La manière dont les cellules résolvent ce problème a été découverte il y a seulement 15 ans par Wolfgang Buckel et son collègue Rolf Thauer à Marburg. Ils ont découvert que les cellules envoient les deux électrons de l’hydrogène par des chemins différents. Un électron descend très loin, si loin qu'il met en mouvement quelque chose comme une poulie (ou un siphon) qui peut tirer énergétiquement l'autre électron vers le haut. Ce processus est appelé bifurcation électronique.

Les mécanismes de bifurcation électronique et les premiers énigmes évolutives

Dans les cellules, cela nécessite plusieurs enzymes qui envoient les électrons vers un transporteur d’électrons biologique ancien et essentiel appelé ferrédoxine. La nouvelle étude montre qu'à pH 8,5, typique des évents naturellement alcalins, « aucune protéine n'est requise », explique Buckel, co-auteur de l'étude, « la liaison H-H de H2 se divise à la surface du fer, générant des protons qui sont consommés par l’eau alcaline et des électrons qui sont ensuite facilement transférés directement à la ferrédoxine.
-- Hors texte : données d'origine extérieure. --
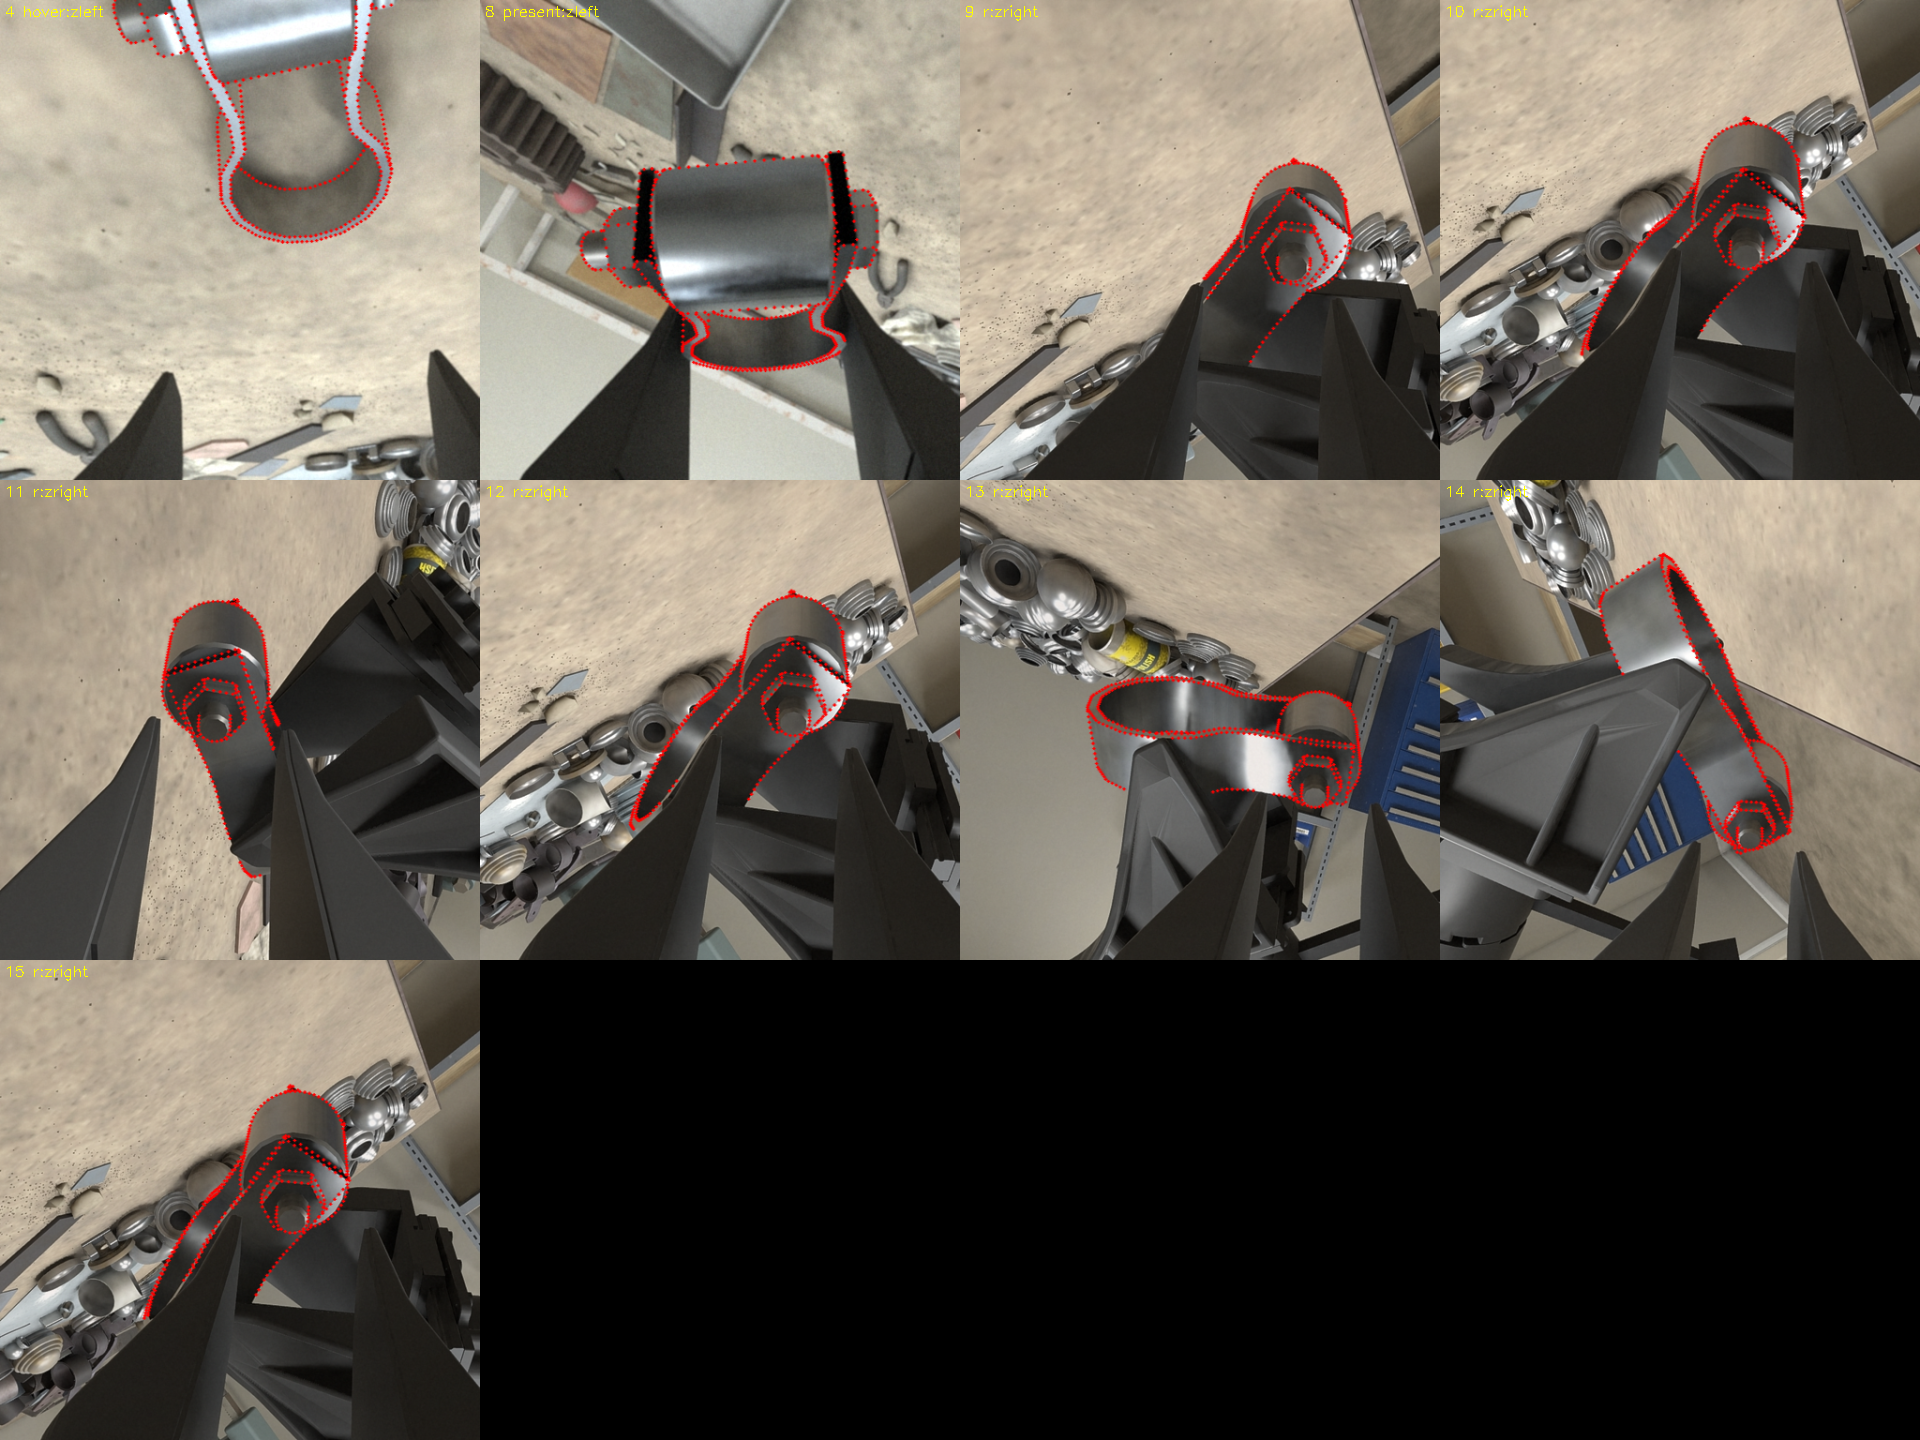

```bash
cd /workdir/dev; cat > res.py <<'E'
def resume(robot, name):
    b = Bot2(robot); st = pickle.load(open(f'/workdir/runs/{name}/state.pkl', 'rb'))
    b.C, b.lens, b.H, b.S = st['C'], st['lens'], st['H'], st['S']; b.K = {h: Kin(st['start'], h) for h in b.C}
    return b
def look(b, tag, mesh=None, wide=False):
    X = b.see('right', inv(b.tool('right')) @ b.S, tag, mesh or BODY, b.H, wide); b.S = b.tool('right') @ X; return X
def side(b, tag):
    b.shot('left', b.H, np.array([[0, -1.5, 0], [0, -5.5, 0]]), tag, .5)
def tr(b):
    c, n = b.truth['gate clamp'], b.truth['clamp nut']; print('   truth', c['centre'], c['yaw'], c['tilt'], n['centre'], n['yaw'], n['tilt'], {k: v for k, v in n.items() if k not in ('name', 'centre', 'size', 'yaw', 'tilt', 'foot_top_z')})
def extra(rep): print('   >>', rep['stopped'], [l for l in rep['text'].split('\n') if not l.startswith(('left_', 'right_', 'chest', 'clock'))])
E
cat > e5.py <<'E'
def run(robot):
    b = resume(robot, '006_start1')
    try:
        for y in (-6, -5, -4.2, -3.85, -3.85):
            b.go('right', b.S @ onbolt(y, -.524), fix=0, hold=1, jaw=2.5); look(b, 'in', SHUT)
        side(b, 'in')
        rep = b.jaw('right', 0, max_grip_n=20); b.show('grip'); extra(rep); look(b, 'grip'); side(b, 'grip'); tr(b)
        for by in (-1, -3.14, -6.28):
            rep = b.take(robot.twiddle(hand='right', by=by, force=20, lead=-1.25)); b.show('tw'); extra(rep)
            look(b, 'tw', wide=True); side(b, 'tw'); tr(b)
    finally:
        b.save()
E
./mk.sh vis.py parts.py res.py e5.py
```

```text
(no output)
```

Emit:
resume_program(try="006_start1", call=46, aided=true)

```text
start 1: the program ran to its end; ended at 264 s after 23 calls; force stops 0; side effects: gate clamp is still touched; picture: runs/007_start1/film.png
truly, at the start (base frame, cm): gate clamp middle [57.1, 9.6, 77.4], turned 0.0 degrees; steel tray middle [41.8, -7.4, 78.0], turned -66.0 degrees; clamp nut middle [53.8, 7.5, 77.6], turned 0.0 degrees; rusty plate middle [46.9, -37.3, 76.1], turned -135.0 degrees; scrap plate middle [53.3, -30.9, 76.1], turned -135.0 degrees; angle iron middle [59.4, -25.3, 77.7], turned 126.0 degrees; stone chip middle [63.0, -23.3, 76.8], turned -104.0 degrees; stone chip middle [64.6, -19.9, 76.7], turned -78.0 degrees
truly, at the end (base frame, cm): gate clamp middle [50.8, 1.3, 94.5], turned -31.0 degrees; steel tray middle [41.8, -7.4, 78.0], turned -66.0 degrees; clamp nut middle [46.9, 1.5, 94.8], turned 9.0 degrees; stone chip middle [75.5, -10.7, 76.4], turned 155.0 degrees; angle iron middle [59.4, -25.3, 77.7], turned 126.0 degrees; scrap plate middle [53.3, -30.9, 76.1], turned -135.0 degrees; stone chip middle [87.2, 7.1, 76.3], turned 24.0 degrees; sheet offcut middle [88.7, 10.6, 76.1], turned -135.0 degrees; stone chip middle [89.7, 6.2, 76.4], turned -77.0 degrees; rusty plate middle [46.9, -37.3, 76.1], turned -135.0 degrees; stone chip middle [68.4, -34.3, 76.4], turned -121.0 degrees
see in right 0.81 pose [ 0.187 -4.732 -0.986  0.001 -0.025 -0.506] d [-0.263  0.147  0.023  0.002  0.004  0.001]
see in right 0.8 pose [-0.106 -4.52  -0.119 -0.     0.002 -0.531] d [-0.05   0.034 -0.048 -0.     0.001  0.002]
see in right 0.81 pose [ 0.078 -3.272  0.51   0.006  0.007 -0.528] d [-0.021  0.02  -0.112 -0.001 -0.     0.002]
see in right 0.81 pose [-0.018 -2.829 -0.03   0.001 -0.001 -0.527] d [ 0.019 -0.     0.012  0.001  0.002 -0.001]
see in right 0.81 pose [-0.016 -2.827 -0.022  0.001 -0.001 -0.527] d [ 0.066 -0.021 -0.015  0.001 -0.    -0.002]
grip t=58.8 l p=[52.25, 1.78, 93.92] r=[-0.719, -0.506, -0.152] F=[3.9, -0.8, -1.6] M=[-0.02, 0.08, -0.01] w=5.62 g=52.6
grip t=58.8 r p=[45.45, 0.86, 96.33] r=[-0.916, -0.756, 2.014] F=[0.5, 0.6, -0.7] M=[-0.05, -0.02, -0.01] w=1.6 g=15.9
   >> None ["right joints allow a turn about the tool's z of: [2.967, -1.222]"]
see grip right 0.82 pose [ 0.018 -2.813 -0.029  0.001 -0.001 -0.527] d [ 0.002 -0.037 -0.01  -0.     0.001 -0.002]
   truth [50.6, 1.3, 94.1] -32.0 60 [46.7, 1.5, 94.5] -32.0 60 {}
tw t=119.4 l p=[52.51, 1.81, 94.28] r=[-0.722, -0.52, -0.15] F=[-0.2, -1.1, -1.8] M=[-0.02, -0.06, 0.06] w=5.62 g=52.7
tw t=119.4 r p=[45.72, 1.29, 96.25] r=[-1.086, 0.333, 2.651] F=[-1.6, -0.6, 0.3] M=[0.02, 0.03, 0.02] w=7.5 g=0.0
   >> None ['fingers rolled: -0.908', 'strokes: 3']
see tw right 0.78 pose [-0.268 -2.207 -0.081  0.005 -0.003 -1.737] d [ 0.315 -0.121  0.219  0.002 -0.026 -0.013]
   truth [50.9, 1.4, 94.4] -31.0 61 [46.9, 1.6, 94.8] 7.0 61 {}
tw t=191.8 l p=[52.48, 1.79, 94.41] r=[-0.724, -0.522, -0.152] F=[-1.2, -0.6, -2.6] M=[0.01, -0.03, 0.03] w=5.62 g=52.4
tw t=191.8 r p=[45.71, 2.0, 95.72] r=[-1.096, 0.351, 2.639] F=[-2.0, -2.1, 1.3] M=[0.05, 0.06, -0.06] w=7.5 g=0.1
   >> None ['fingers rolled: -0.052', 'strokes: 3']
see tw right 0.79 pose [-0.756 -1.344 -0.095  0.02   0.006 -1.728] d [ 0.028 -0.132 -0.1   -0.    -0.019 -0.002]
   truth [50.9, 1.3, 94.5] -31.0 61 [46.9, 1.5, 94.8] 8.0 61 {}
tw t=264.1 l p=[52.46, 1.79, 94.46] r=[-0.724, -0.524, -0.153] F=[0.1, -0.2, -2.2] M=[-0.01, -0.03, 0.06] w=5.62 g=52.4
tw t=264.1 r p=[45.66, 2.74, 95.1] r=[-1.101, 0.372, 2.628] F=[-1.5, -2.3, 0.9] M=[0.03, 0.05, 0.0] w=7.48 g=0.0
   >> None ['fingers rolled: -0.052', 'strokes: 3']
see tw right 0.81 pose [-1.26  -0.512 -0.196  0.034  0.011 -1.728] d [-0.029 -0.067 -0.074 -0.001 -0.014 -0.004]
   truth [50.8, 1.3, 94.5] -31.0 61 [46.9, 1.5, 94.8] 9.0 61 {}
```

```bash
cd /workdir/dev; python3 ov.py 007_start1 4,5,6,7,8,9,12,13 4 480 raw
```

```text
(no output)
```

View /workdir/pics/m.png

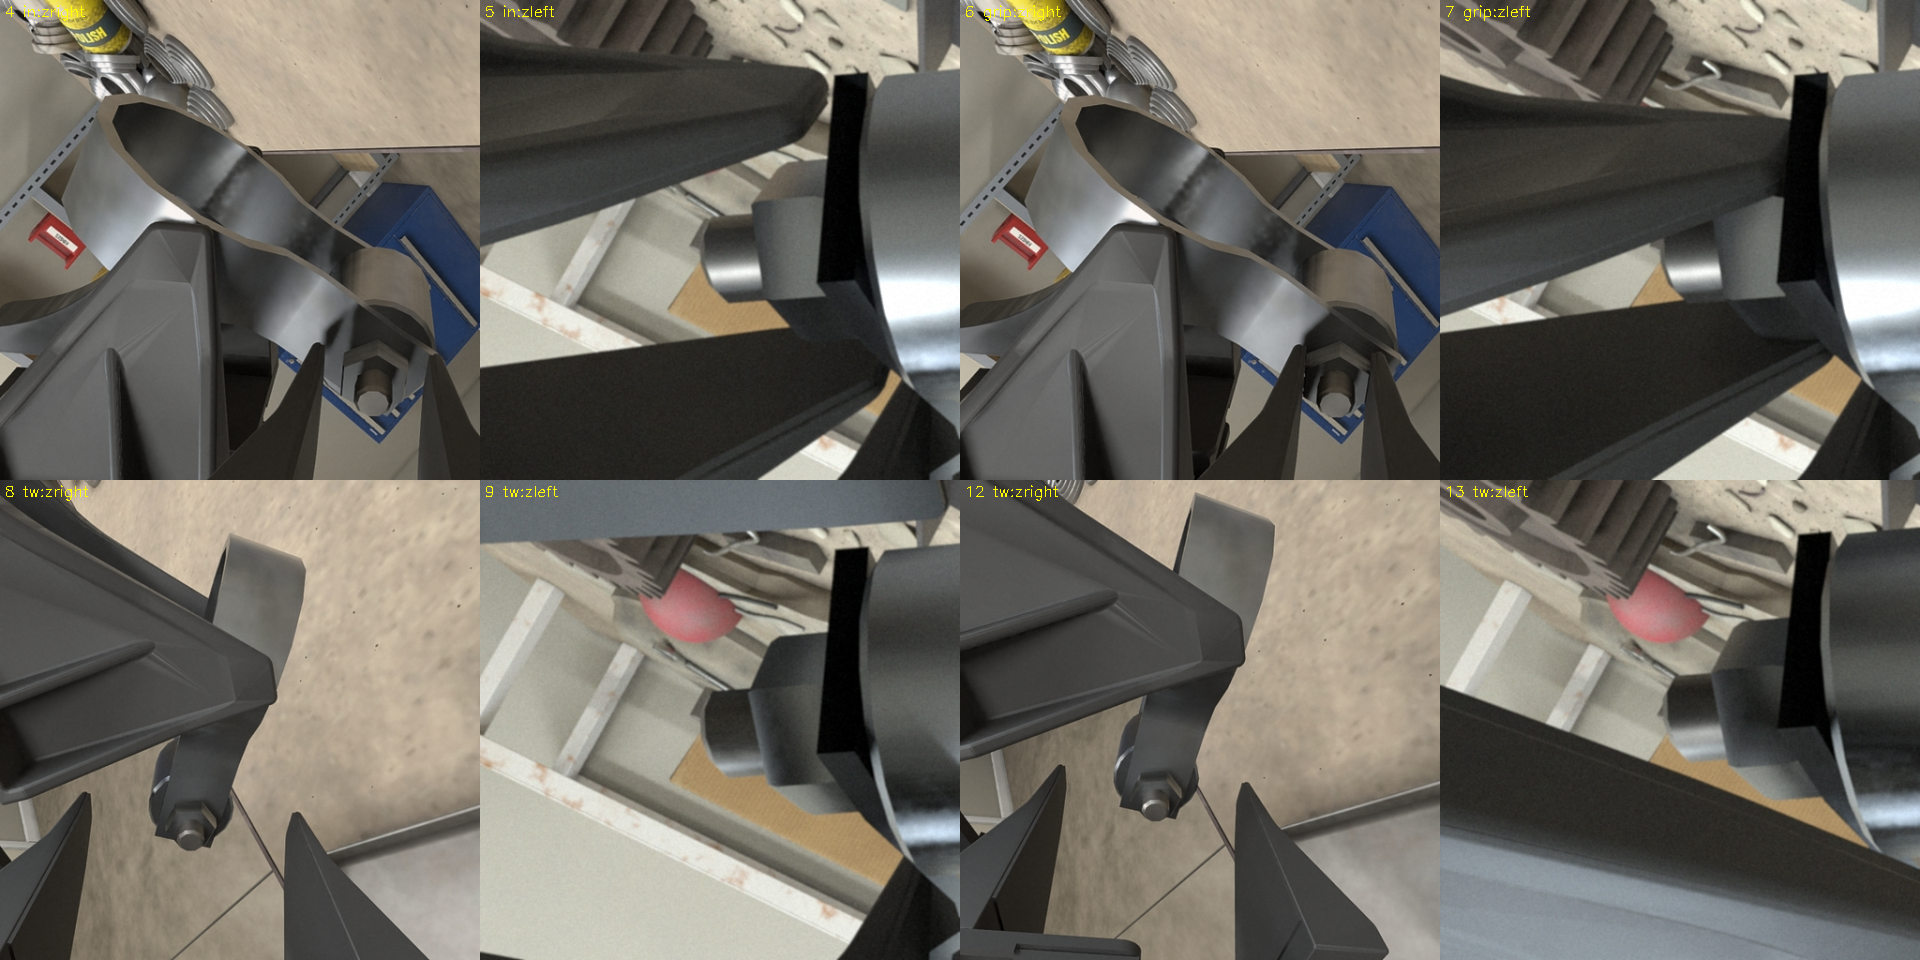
Comment une réaction énergétiquement ascendante aurait-elle pu fonctionner au début de l’évolution, avant qu’il n’y ait des enzymes ou des cellules, a été une énigme très difficile. « Plusieurs théories différentes ont proposé comment l'environnement aurait pu pousser énergétiquement les électrons vers la ferrédoxine avant l'origine de la bifurcation électronique », explique Martin, « nous avons identifié un processus on ne peut plus simple et qui fonctionne dans les conditions naturelles des sources hydrothermales ». .

Depuis la découverte de la bifurcation électronique, les scientifiques ont découvert que ce processus est à la fois ancien et absolument essentiel chez les microbes vivant à partir de H.2. Le problème épineux pour les chimistes à l'esprit évolutionniste comme Martina Preiner, dont l'équipe de Marburg se concentre sur l'impact de l'environnement sur les réactions que les microbes utilisent aujourd'hui et éventuellement utilisées à l'origine de la vie, est le suivant : comment H2 exploité pour le CO2 réparer les voies avant qu'il n'y ait des protéines compliquées ?

« Les métaux fournissent des réponses », dit-elle, « au début de la vie, les métaux dans des conditions environnementales anciennes peuvent envoyer les électrons de H ».2 en montée, et nous pouvons voir des reliques de cette chimie primordiale préservées dans la biologie des cellules modernes. Mais les métaux seuls ne suffisent pas.  » H2 doit également être produit par l'environnement », ajoute Delfina Pereira, co-auteure du laboratoire de Preiner. De tels environnements se trouvent dans les sources hydrothermales, où l'eau interagit avec les roches contenant du fer pour produire du H.2, et où les microbes vivent encore aujourd’hui grâce à cet hydrogène comme source d’énergie.

Le rôle surprenant de l’hydrogène dans la formation du fer métallique

Les bouches hydrothermales, modernes et anciennes, génèrent du H2 en quantités si importantes que le gaz peut transformer les minéraux contenant du fer en fer métallique brillant.

« Le fait que l'hydrogène puisse fabriquer du fer métallique à partir de minéraux n'est pas un secret », déclare Harun Tüysüz, expert en matériaux de haute technologie au Max-Planck-Institut für Kohlenforschung Mülheim et co-auteur de l'étude. « De nombreux procédés dans l'industrie chimique utilisent H2 pour fabriquer des métaux à partir de minéraux pendant la réaction. Ce qui est surprenant, c'est que la nature fait aussi cela, notamment au niveau des sources hydrothermales, et que ce fer déposé naturellement pourrait avoir joué un rôle crucial à l'origine de la vie.

Le fer était le seul métal identifié dans la nouvelle étude capable d'envoyer des électrons dans H2 montée vers la ferrédoxine. Mais la réaction ne fonctionne que dans des conditions alcalines comme celles de certains types de sources hydrothermales.

Natalia Mrnjavac du groupe de Düsseldorf et co-premier auteur de l'étude souligne : « Cela correspond bien à la théorie selon laquelle la vie est née dans de tels environnements. La chose la plus excitante est que des réactions chimiques aussi simples peuvent combler une lacune importante dans la compréhension du processus complexe des origines, et que nous pouvons aujourd’hui voir ces réactions fonctionner dans les conditions d’anciennes sources hydrothermales en laboratoire.